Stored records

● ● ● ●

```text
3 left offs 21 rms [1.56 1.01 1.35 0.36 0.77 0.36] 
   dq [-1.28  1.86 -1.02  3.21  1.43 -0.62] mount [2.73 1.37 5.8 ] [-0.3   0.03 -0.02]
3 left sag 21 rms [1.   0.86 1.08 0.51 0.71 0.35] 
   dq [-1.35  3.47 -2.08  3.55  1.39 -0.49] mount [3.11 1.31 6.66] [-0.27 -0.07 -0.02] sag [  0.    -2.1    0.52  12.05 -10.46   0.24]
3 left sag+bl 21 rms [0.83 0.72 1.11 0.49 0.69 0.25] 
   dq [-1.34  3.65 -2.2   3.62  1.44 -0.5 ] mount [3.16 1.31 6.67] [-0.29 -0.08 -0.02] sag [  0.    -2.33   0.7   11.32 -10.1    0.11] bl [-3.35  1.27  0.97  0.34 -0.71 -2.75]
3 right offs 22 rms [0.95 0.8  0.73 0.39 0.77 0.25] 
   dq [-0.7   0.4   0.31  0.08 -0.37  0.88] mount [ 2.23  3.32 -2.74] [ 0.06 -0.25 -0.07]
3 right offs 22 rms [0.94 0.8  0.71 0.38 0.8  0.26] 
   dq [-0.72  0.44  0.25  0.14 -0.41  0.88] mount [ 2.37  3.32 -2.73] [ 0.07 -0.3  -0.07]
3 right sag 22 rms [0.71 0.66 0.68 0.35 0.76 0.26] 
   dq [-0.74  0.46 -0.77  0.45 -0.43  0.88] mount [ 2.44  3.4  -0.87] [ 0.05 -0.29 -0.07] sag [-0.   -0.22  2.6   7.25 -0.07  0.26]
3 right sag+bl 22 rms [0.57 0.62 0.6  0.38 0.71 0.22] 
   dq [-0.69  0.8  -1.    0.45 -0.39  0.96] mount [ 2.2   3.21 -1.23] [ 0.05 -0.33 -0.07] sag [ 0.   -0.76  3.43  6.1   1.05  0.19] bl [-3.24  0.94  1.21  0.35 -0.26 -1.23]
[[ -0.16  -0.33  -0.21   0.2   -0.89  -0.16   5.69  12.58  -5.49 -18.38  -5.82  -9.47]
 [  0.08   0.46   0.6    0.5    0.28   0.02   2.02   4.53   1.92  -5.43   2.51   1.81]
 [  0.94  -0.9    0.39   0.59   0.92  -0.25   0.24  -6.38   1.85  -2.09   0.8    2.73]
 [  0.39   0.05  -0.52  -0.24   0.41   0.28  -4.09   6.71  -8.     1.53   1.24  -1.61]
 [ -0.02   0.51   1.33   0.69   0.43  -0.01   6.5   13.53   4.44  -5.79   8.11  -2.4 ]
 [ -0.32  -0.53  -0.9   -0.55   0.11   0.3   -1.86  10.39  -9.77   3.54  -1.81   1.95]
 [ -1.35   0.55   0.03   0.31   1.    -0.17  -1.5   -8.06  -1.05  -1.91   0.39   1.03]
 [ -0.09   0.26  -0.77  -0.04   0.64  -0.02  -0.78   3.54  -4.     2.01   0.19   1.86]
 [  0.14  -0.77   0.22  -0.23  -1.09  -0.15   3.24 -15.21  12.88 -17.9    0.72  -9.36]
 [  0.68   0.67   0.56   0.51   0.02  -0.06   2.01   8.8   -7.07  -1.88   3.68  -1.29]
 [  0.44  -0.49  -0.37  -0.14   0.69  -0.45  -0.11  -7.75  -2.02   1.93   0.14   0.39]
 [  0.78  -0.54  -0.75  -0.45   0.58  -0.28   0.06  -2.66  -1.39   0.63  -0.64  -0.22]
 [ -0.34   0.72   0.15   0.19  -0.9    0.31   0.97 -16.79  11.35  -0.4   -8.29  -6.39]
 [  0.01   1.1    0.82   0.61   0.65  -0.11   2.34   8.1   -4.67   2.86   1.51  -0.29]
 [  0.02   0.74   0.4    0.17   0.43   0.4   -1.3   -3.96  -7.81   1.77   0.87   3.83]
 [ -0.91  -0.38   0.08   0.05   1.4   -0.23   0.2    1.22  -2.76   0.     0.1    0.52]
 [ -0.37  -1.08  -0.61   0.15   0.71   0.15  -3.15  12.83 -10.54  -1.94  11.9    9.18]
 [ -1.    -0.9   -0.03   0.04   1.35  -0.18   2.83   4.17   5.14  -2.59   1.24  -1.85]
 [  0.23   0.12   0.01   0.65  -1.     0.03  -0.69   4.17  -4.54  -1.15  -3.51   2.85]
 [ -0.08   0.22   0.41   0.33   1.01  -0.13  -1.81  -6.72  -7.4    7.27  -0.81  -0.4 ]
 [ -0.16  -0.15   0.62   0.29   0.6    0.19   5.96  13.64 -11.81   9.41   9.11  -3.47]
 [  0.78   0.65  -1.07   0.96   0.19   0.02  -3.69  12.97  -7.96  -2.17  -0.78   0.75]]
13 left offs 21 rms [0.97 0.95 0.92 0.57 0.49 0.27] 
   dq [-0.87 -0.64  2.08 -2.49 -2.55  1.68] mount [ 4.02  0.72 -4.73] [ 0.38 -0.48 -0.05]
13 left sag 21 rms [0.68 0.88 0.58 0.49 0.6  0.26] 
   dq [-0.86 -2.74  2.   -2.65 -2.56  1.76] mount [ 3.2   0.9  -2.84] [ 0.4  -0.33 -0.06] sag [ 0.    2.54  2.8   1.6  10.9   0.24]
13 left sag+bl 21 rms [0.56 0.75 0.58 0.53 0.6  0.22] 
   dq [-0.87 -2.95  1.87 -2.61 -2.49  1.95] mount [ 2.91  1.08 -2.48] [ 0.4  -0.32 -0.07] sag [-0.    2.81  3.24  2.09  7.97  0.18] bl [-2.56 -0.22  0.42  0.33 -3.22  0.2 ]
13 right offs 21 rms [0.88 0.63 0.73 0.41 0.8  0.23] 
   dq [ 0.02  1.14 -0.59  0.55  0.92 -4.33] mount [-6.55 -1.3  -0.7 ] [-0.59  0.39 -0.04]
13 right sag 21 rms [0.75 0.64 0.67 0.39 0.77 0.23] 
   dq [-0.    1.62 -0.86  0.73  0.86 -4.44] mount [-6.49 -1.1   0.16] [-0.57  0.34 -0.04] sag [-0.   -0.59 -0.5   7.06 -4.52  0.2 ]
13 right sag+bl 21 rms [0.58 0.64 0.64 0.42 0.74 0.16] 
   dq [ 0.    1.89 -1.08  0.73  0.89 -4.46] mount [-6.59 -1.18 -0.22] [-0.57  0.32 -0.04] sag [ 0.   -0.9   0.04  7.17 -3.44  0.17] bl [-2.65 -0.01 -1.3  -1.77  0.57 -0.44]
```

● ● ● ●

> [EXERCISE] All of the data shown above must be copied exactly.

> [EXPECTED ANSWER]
```text
3 left offs 21 rms [1.56 1.01 1.35 0.36 0.77 0.36] 
   dq [-1.28  1.86 -1.02  3.21  1.43 -0.62] mount [2.73 1.37 5.8 ] [-0.3   0.03 -0.02]
3 left sag 21 rms [1.   0.86 1.08 0.51 0.71 0.35] 
   dq [-1.35  3.47 -2.08  3.55  1.39 -0.49] mount [3.11 1.31 6.66] [-0.27 -0.07 -0.02] sag [  0.    -2.1    0.52  12.05 -10.46   0.24]
3 left sag+bl 21 rms [0.83 0.72 1.11 0.49 0.69 0.25] 
   dq [-1.34  3.65 -2.2   3.62  1.44 -0.5 ] mount [3.16 1.31 6.67] [-0.29 -0.08 -0.02] sag [  0.    -2.33   0.7   11.32 -10.1    0.11] bl [-3.35  1.27  0.97  0.34 -0.71 -2.75]
3 right offs 22 rms [0.95 0.8  0.73 0.39 0.77 0.25] 
   dq [-0.7   0.4   0.31  0.08 -0.37  0.88] mount [ 2.23  3.32 -2.74] [ 0.06 -0.25 -0.07]
3 right offs 22 rms [0.94 0.8  0.71 0.38 0.8  0.26] 
   dq [-0.72  0.44  0.25  0.14 -0.41  0.88] mount [ 2.37  3.32 -2.73] [ 0.07 -0.3  -0.07]
3 right sag 22 rms [0.71 0.66 0.68 0.35 0.76 0.26] 
   dq [-0.74  0.46 -0.77  0.45 -0.43  0.88] mount [ 2.44  3.4  -0.87] [ 0.05 -0.29 -0.07] sag [-0.   -0.22  2.6   7.25 -0.07  0.26]
3 right sag+bl 22 rms [0.57 0.62 0.6  0.38 0.71 0.22] 
   dq [-0.69  0.8  -1.    0.45 -0.39  0.96] mount [ 2.2   3.21 -1.23] [ 0.05 -0.33 -0.07] sag [ 0.   -0.76  3.43  6.1   1.05  0.19] bl [-3.24  0.94  1.21  0.35 -0.26 -1.23]
[[ -0.16  -0.33  -0.21   0.2   -0.89  -0.16   5.69  12.58  -5.49 -18.38  -5.82  -9.47]
 [  0.08   0.46   0.6    0.5    0.28   0.02   2.02   4.53   1.92  -5.43   2.51   1.81]
 [  0.94  -0.9    0.39   0.59   0.92  -0.25   0.24  -6.38   1.85  -2.09   0.8    2.73]
 [  0.39   0.05  -0.52  -0.24   0.41   0.28  -4.09   6.71  -8.     1.53   1.24  -1.61]
 [ -0.02   0.51   1.33   0.69   0.43  -0.01   6.5   13.53   4.44  -5.79   8.11  -2.4 ]
 [ -0.32  -0.53  -0.9   -0.55   0.11   0.3   -1.86  10.39  -9.77   3.54  -1.81   1.95]
 [ -1.35   0.55   0.03   0.31   1.    -0.17  -1.5   -8.06  -1.05  -1.91   0.39   1.03]
 [ -0.09   0.26  -0.77  -0.04   0.64  -0.02  -0.78   3.54  -4.     2.01   0.19   1.86]
 [  0.14  -0.77   0.22  -0.23  -1.09  -0.15   3.24 -15.21  12.88 -17.9    0.72  -9.36]
 [  0.68   0.67   0.56   0.51   0.02  -0.06   2.01   8.8   -7.07  -1.88   3.68  -1.29]
 [  0.44  -0.49  -0.37  -0.14   0.69  -0.45  -0.11  -7.75  -2.02   1.93   0.14   0.39]
 [  0.78  -0.54  -0.75  -0.45   0.58  -0.28   0.06  -2.66  -1.39   0.63  -0.64  -0.22]
 [ -0.34   0.72   0.15   0.19  -0.9    0.31   0.97 -16.79  11.35  -0.4   -8.29  -6.39]
 [  0.01   1.1    0.82   0.61   0.65  -0.11   2.34   8.1   -4.67   2.86   1.51  -0.29]
 [  0.02   0.74   0.4    0.17   0.43   0.4   -1.3   -3.96  -7.81   1.77   0.87   3.83]
 [ -0.91  -0.38   0.08   0.05   1.4   -0.23   0.2    1.22  -2.76   0.     0.1    0.52]
 [ -0.37  -1.08  -0.61   0.15   0.71   0.15  -3.15  12.83 -10.54  -1.94  11.9    9.18]
 [ -1.    -0.9   -0.03   0.04   1.35  -0.18   2.83   4.17   5.14  -2.59   1.24  -1.85]
 [  0.23   0.12   0.01   0.65  -1.     0.03  -0.69   4.17  -4.54  -1.15  -3.51   2.85]
 [ -0.08   0.22   0.41   0.33   1.01  -0.13  -1.81  -6.72  -7.4    7.27  -0.81  -0.4 ]
 [ -0.16  -0.15   0.62   0.29   0.6    0.19   5.96  13.64 -11.81   9.41   9.11  -3.47]
 [  0.78   0.65  -1.07   0.96   0.19   0.02  -3.69  12.97  -7.96  -2.17  -0.78   0.75]]
13 left offs 21 rms [0.97 0.95 0.92 0.57 0.49 0.27] 
   dq [-0.87 -0.64  2.08 -2.49 -2.55  1.68] mount [ 4.02  0.72 -4.73] [ 0.38 -0.48 -0.05]
13 left sag 21 rms [0.68 0.88 0.58 0.49 0.6  0.26] 
   dq [-0.86 -2.74  2.   -2.65 -2.56  1.76] mount [ 3.2   0.9  -2.84] [ 0.4  -0.33 -0.06] sag [ 0.    2.54  2.8   1.6  10.9   0.24]
13 left sag+bl 21 rms [0.56 0.75 0.58 0.53 0.6  0.22] 
   dq [-0.87 -2.95  1.87 -2.61 -2.49  1.95] mount [ 2.91  1.08 -2.48] [ 0.4  -0.32 -0.07] sag [-0.    2.81  3.24  2.09  7.97  0.18] bl [-2.56 -0.22  0.42  0.33 -3.22  0.2 ]
13 right offs 21 rms [0.88 0.63 0.73 0.41 0.8  0.23] 
   dq [ 0.02  1.14 -0.59  0.55  0.92 -4.33] mount [-6.55 -1.3  -0.7 ] [-0.59  0.39 -0.04]
13 right sag 21 rms [0.75 0.64 0.67 0.39 0.77 0.23] 
   dq [-0.    1.62 -0.86  0.73  0.86 -4.44] mount [-6.49 -1.1   0.16] [-0.57  0.34 -0.04] sag [-0.   -0.59 -0.5   7.06 -4.52  0.2 ]
13 right sag+bl 21 rms [0.58 0.64 0.64 0.42 0.74 0.16] 
   dq [ 0.    1.89 -1.08  0.73  0.89 -4.46] mount [-6.59 -1.18 -0.22] [-0.57  0.32 -0.04] sag [ 0.   -0.9   0.04  7.17 -3.44  0.17] bl [-2.65 -0.01 -1.3  -1.77  0.57 -0.44]
```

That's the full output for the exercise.